The first is about the importance of language of a descriptor for community representation. Gus John debates the merits of various labels such as BME, BIPOC and many more in between. The article explores the terminology we use to denote racial identity and ethnicity. John asserts that language matters by conveying the relationship between power and how we frame identities.
The second article is by the National Trust who care for some of the nation’s buildings and collections. They have worked with other partners to identify direct and indirect links to slavery and colonialism. This article draws out how slavery has been woven into the fabric of British and global history. It tells of how for 400 years, white British people, companies and organisations gained huge amounts of wealth through the appalling exploitation of enslaved people as part of the slave trade.
This third is by Ife Thompson about the need for ‘Movement Lawyers’, a relatively new approach and a means of providing legal services that is rooted in the community with a physical presence there too. It recognises the need for change so that support is given at grassroots level so that those affected are able to shape the process rather than being constrained by the established legal framework. Evelyn A. Williams, Michael Mansfield and Ian Macdonald are cited as examples of the early pioneers in this approach.
The fourth is a short commentary by Michael Gidney of the Fairtrade Foundation in which he reflects on the links between slavery, racial injustice and the need for change in global trade. He asserts that the fact remains that the drive for “ever cheaper products comes at the expense of farmers, with risks and costs passed down the supply chain until there is no value left for those who actually produce”.
The fifth article is by Sydney Trent in the Washington Post which looks at racism within the suffrage movement that has erased the participation of African American marchers from the cause. This racism ensured that the women were not permitted to take visible presence at the time an issue that has been highlighted again by the art installation at Union Station, Washington, a place of relevance to the life of Ida G Wells.
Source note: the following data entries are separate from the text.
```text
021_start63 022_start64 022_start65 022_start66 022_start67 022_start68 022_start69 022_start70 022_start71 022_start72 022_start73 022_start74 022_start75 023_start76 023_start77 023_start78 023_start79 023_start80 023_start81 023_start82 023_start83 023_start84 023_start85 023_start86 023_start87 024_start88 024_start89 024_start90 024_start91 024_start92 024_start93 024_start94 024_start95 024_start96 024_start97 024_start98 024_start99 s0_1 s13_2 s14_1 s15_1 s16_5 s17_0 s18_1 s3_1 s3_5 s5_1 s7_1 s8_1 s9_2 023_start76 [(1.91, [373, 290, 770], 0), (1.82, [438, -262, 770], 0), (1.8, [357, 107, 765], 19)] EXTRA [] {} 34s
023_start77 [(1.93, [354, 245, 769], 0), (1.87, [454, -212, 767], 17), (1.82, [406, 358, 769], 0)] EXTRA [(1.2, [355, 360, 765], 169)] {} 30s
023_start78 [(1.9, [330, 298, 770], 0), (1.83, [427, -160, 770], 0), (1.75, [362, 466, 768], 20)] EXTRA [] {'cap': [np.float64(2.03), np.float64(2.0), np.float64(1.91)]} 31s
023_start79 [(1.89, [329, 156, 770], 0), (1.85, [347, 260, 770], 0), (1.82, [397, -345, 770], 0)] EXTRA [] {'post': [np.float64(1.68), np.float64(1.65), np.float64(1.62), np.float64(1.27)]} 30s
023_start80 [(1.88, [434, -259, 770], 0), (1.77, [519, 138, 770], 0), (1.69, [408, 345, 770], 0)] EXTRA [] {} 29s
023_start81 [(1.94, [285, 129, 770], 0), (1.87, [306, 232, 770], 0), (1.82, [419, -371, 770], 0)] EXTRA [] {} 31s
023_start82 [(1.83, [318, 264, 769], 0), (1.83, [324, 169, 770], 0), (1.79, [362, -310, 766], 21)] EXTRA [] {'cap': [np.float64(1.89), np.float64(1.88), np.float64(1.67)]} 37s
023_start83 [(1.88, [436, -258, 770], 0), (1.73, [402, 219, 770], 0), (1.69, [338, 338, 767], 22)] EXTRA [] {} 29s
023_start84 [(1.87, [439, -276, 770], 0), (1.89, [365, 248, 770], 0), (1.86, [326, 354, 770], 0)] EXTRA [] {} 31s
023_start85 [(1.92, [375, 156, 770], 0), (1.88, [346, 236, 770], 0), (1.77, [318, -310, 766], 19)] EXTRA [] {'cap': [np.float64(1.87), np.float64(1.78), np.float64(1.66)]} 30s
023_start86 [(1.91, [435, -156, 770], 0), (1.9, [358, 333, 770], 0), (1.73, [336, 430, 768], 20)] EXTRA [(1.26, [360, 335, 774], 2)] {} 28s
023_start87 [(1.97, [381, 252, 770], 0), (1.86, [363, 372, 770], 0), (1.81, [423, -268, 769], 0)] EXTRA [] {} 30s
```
The sixth article is by Pamela Newkirk who has written extensively about Ota Benga, a Congolese man who was kidnapped and caged as a zoo exhibit 114 years ago in the monkey house at New York’s Bronx Zoo. Benga was never returned to his homeland and yet it has taken until now for the zoo to apologise and acknowledge the wrong that was done after years of misinformation and denial. This article includes a link to the digitialised documents of the correspondence relating to his time in captivity.
The seventh article is by Chisomo Kalinga who looks at the imbalance of power and interest between European researchers and indigenous populations that can lead to skewed outcomes. She highlights a reluctance to acknowledge the possibility of coercion practices as it impacts on time and research methodology. The drive to maintain the status quo can mean that those who raise issues are penalised. She also observes that the benefit to the indigenous community can be minor and short-lived compared to that of the researchers.
There are two new films.
The first is the James McTaggart lecture for the Edinburgh TV festival delivered by broadcaster and historian David Olusoga. In this, Olusoga outlines the fact that racism has led to a ‘lost generation’ of minority ethnic people in the UK TV industry.
The second is a film by the Colonial Film Unit (Ministry of Information) showing the arrival in London of numerous soldiers from all over the British Empire. This victory parade took place over a year after V.E. Day on 8th July 1946. The commentary is questionable, but this footage provides the opportunity to get a more realistic view of those who contributed to the war effort.
There are two podcast additions.
The first is a suite of recordings by Africa Writes focused on Race, Anti-racism and African literature. It offers of selection of conversations from 2016 to 2019.
The second is from a BBC Programme about Food and the Legacy of Slavery. This explores how what we eat, our palates and our bodies are still reflective of the brutal slavery put in place by European powers. James Walvin and Michael Twitty make fascinating guests who are able to shed greater light on the subject.
The new directory entry is Show Racism the Red Card, which is the largest anti-racism educational charity established by the former Newcastle United goalkeeper Shaka Hislop. He uses his platform and other high-profile professional players to help tackle racism in society through educational workshops.
- Articles – language in labelling, National Trust, Community-led lawyers, Fairtrade, Racism within suffrage, Ota Benga and Bronx Zoo, European researchers
- Film – David Olusoga’s MacTaggart lecture, WWII Victory Parade
- Podcasts – Africa Writes 2016-19, Food and the legacy of slavery
- Show Racism the Red Card
Image – A range of goods for sale at a roadside kiosk (Credit: Holly Walton)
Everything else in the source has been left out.